Шматко убежал, а Маша осталась сидеть за кухонным столом, рассеянно глядя на так и не открытую бутылку шампанского. Ей хотелось плакать, но она сдерживала слёзы — беременным вредно нервничать.
Старший прапорщик шёл по улице, не видя ничего вокруг: новость настолько потрясла его, что в мозгу образовалась какая-то непонятная каша.
Шматко решил, что ему надо срочно с кем-то посоветоваться. Он решил сделать это на следующий день и первым объектом для беседы выбрать прапорщика Данилюка, у которого было целых двое детей.
Единственный вопрос, который интересовал прапорщика на данный момент, можно было сформулировать так: «Дети — это плохо или хорошо?»
Ответственным за воспитание и содержание рядового Хомякова Медведев назначил Нестерова как самого грамотного молодого бойца.
Нестеров отнёсся к заданию старшего товарища осознанно, хотя ни хрена не понимал в хомяках и прочей мохнатой живности.
Боец нарвал возле казармы травы и пытался накормить ею Хомякова, но тот упорно отказывался от приёма пищи, наверное, находя траву не очень вкусной и сочной.
— Ну давай, кушай травку, — приговаривал Нестеров, нависнув над банкой. — Она вкусная, калорийная, сбалансированная…
Но ни уговоры, ни угрозы не заставили хомяка сжевать хоть одну травинку.
— Лавров, ты, случайно, не знаешь, чем питаются мелкие грызуны? — спросил Нестеров погружённого в изучение устава товарища.
— Крупы ему надо, — веско заметил Лавров, — а трава — это хрень.
Он же не корова, чтобы траву жрать…
— Крупы? — переспросил Нестеров. — А где же её взять?
Лавров оторвался от книжки и, наклонившись к товарищу, что-то прошептал ему на ухо. Нестеров послушал, кивнул, а потом поднялся с койки и направился в сторону каптёрки. Лавров взялся за голову и снова погрузился в изучение обязанностей дневального по роте, которые давались ему с величайшим трудом.
Когда «воспитатель» Хомякова вернулся назад, Лаврова уже не было — он ушёл заступать в наряд, зато на кровати Нестерова сидел лейтенант Смальков. Лицо офицера было бледным и расстроенным.

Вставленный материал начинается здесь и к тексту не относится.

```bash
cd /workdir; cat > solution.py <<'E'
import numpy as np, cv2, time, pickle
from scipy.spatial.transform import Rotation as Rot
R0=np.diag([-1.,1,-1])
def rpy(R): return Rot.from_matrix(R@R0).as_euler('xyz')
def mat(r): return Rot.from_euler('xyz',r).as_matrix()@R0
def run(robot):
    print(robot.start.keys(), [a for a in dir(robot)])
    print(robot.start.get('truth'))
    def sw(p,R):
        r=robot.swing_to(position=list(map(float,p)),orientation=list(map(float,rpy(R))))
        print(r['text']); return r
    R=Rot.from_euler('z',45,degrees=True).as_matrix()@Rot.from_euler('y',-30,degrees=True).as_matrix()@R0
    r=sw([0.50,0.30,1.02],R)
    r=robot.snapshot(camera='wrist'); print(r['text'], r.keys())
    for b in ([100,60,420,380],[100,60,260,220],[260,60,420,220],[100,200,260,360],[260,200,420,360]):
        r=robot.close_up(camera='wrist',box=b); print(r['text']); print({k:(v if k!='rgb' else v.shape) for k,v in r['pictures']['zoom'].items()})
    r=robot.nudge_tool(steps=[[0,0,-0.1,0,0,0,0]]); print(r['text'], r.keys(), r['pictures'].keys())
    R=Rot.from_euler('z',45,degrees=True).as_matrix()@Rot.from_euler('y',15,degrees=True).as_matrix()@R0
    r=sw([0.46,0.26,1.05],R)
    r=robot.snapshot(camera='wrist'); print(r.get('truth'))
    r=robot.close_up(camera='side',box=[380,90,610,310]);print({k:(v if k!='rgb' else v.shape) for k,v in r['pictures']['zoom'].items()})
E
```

В руках он держал ту самую тетрадь, в которой Нестеров фиксировал уроки Медведева.
— Товарищ лейтенант, вам плохо? — спросил боец.
— Это что? — Смальков ткнул пальцем в клеёнчатую обложку. — Конспект занятий по уставам?
Нестеров кивнул.
— А вот это? — Смальков раскрыл тетрадку на заложенной какой-то бумажкой страничке и показал Нестерову. — «Хомут», «хобот», «хавчик»… Что это такое?
— «Хавчик» — это солдатский паёк, — спокойно пояснил Нестеров.
— И это по уставу? — нахмурился Смальков.
— Никак нет. Это согласно словарю армейских жаргонизмов.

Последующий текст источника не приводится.